Over and over and over I write, until I find my kindergarten groove, until my too small and illegible letters transform into nice tall letters that fit snug in solid and dashed lines.  By the time I’ve finished writing the list of names five or six times, I begin to wonder what the student’s faces look like, what kind of students they will be, whether they will have first day jitters or whether Kara will (from their being in her class.)

Today being my fifth take and all, I’d graduated to being left on my own, while Kara attended a teacher’s meeting.  I had planned to arrive by 8:20 but of course I was late.  I called — told her it would be more like 9:00  — but after stopping at Sonic for the required Vanilla Coke, I was running 15 minutes late on late.

It’s my fault I arrived to a dark silent room.  Tuning on the lights, I spotted the list on the table, right next to the teachers U-shaped desk.  Item one:  “Erase old names.  Write new names.” I looked around, saw the new class roster and the pile of names to shuffle.  Item Two:  “Add new names to Leader Caboose.” My eyes dart around looking for a train.  What’s a leader caboose?  Have I ever seen this?

It’s funny how the combination of not knowing the “right” answer and being in Kara’s classroom sent me back to my own first grade jitters of trying to guess what the teacher wanted.  I never ever knew.  First grade was an absolute Mystery.  The only thing I knew for sure was Mrs.

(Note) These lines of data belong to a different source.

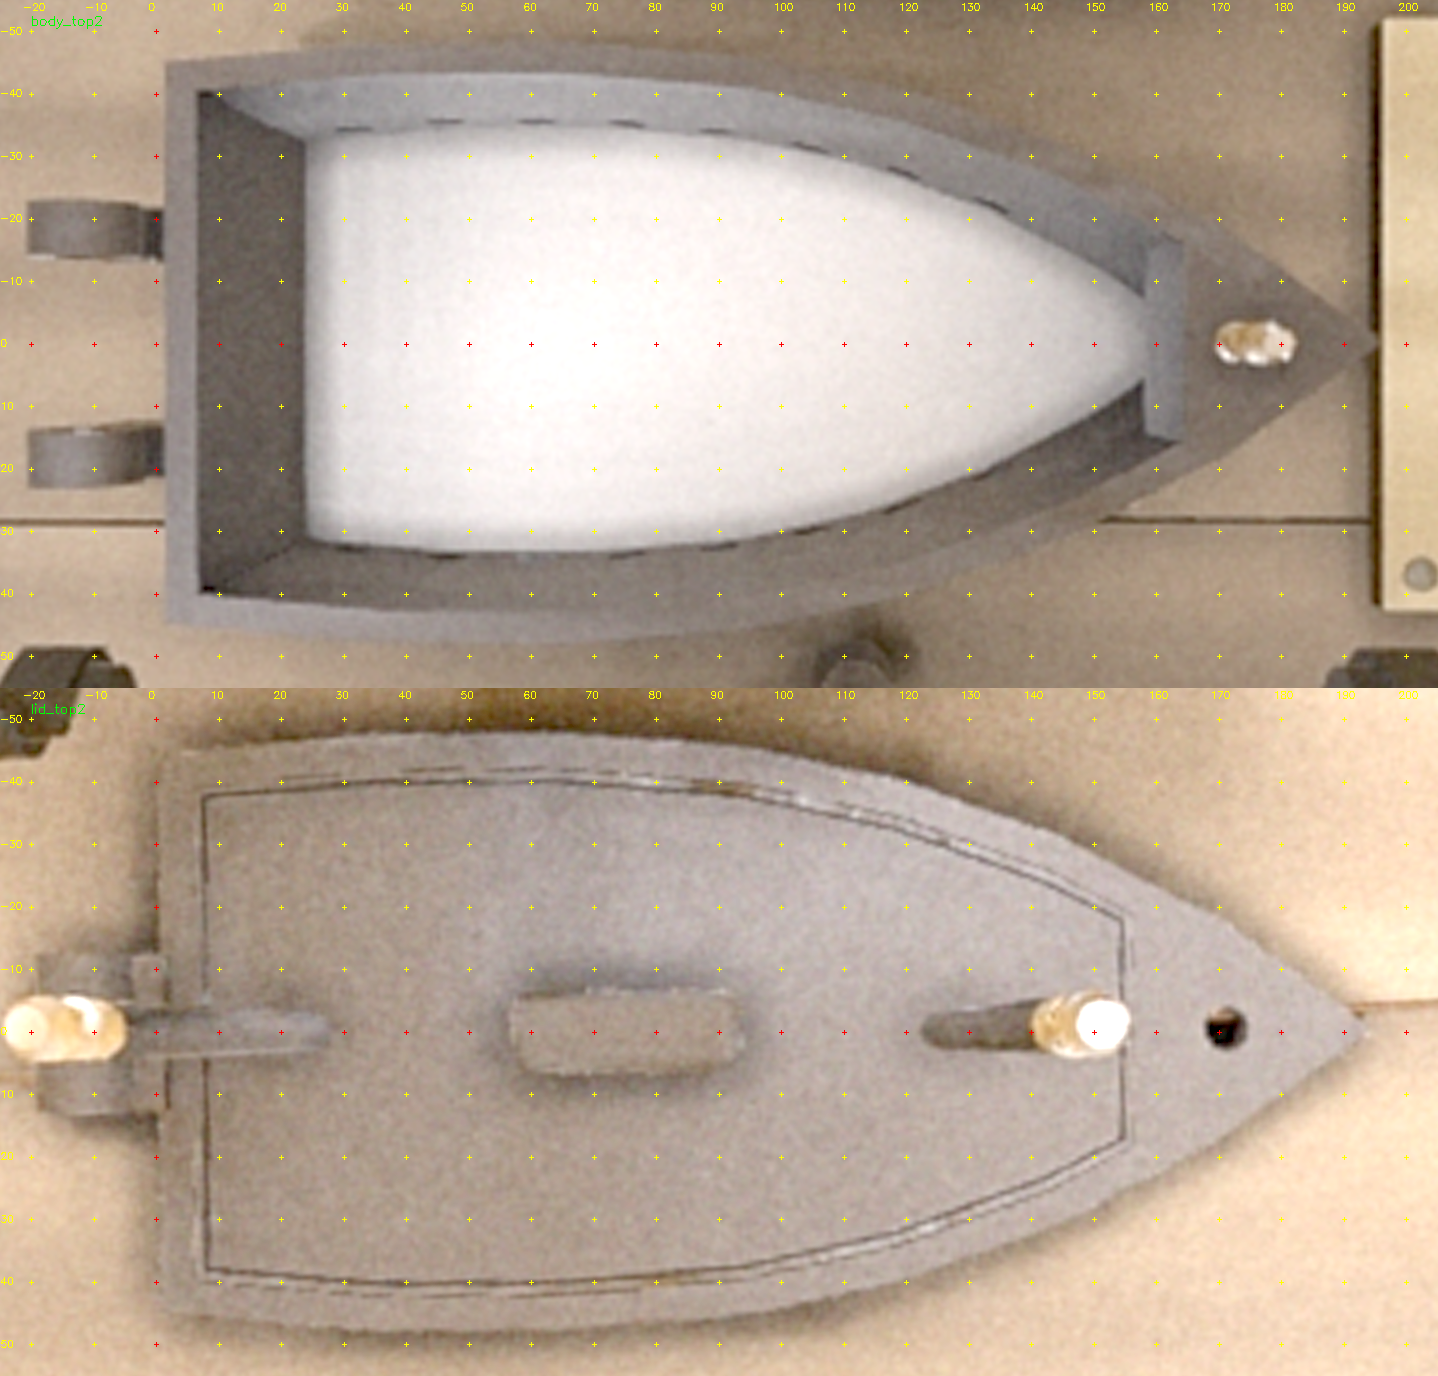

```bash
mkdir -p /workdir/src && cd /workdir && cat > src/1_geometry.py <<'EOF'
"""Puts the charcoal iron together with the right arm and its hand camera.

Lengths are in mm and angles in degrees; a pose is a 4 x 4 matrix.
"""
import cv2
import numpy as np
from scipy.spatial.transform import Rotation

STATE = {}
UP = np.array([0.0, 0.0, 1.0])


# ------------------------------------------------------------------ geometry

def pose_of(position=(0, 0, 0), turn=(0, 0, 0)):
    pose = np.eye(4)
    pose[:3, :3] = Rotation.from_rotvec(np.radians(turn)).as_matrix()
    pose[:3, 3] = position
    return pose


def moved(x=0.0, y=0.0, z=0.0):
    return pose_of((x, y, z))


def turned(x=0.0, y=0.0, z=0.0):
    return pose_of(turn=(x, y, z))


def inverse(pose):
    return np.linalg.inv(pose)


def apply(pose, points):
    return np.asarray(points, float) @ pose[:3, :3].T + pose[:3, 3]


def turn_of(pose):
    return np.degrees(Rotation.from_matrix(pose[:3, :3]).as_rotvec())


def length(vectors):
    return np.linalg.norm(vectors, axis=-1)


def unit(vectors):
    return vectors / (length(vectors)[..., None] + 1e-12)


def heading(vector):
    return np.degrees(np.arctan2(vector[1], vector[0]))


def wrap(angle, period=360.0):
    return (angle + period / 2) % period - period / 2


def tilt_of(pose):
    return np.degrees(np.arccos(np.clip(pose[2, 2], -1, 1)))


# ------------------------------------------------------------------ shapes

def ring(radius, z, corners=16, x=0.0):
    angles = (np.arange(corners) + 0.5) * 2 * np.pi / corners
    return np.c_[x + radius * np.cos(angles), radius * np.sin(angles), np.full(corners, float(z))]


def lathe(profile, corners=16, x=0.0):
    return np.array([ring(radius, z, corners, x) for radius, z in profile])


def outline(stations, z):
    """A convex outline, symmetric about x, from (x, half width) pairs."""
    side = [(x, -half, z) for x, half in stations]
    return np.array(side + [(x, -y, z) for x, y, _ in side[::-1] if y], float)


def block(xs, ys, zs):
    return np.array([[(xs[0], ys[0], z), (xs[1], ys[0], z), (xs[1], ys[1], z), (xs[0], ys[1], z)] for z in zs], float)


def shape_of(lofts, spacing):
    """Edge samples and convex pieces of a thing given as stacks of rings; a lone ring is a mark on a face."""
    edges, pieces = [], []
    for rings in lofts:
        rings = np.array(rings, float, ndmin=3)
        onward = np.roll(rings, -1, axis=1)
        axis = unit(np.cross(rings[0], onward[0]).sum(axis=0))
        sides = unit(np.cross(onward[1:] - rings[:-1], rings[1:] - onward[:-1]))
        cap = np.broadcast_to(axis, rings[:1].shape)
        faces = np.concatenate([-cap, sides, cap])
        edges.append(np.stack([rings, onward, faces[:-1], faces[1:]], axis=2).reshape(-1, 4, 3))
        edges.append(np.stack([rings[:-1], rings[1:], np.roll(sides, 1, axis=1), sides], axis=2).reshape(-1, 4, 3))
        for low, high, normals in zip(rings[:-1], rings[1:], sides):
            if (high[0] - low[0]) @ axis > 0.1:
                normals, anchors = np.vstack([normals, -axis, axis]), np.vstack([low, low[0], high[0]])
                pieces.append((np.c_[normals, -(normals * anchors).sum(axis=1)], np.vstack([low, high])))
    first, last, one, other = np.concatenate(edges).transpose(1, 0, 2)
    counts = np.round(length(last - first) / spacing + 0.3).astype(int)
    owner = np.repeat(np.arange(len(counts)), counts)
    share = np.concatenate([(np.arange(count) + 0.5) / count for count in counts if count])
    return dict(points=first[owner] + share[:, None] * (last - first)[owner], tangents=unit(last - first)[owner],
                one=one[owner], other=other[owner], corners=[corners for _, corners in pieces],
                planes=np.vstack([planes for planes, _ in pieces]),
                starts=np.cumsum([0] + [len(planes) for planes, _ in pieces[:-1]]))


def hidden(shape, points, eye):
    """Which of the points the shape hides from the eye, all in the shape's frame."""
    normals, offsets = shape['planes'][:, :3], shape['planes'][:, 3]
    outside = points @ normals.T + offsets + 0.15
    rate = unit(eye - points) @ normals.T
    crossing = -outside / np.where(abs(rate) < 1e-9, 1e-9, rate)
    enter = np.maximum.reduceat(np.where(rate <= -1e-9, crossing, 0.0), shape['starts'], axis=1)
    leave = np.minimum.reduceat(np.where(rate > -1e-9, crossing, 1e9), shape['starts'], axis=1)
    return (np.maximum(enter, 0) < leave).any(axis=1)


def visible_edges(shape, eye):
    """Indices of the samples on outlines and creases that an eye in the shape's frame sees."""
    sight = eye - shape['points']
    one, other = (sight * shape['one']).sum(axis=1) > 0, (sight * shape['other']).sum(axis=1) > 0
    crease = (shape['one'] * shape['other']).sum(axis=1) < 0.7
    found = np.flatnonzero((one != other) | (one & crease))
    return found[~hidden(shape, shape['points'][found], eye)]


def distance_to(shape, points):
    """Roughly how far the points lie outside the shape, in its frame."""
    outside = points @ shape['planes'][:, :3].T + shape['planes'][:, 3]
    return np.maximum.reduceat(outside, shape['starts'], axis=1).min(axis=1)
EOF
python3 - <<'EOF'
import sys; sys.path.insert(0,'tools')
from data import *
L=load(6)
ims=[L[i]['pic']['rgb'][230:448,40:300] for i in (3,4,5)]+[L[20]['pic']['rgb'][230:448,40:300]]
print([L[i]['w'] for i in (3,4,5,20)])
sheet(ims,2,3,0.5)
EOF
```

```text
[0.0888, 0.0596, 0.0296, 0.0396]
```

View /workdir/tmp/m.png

Randall did not like me.

I picked up my journal to capture my experience.  As I write, in walks Kara.  “Hey, Mom.  I came in earlier but you weren’t here.  Thanks for coming.”

“Hey, what’s a leader caboose?” Kara points to the wall by the door.  There’s no train.  Just two vertical columns of nameless cards.  The cards keep track of turns for girl and boy leaders for each week’s kindergarten caboose — I’m guessng the student caboose travels between various school destinations — bathrooms —  music lessons —  recess — lunch.

With one mystery solved, I point to the other wall and ask Kara about her “Monster Of The Week” spot, recalling again my own first grade teacher’s dislike of me .  “Honey, I’m not sure whether your students will want to win this award.  Who wants to be the class monster?”

Kara laughed.  “Oh, it has nothing to do with the students being monsters.”

But back at home and way out of the kindergarten groove, I still haven’t a clue what monster-of-the-week is all about.  And now I’m beginning to wonder whether Mrs. Randall liked me after all.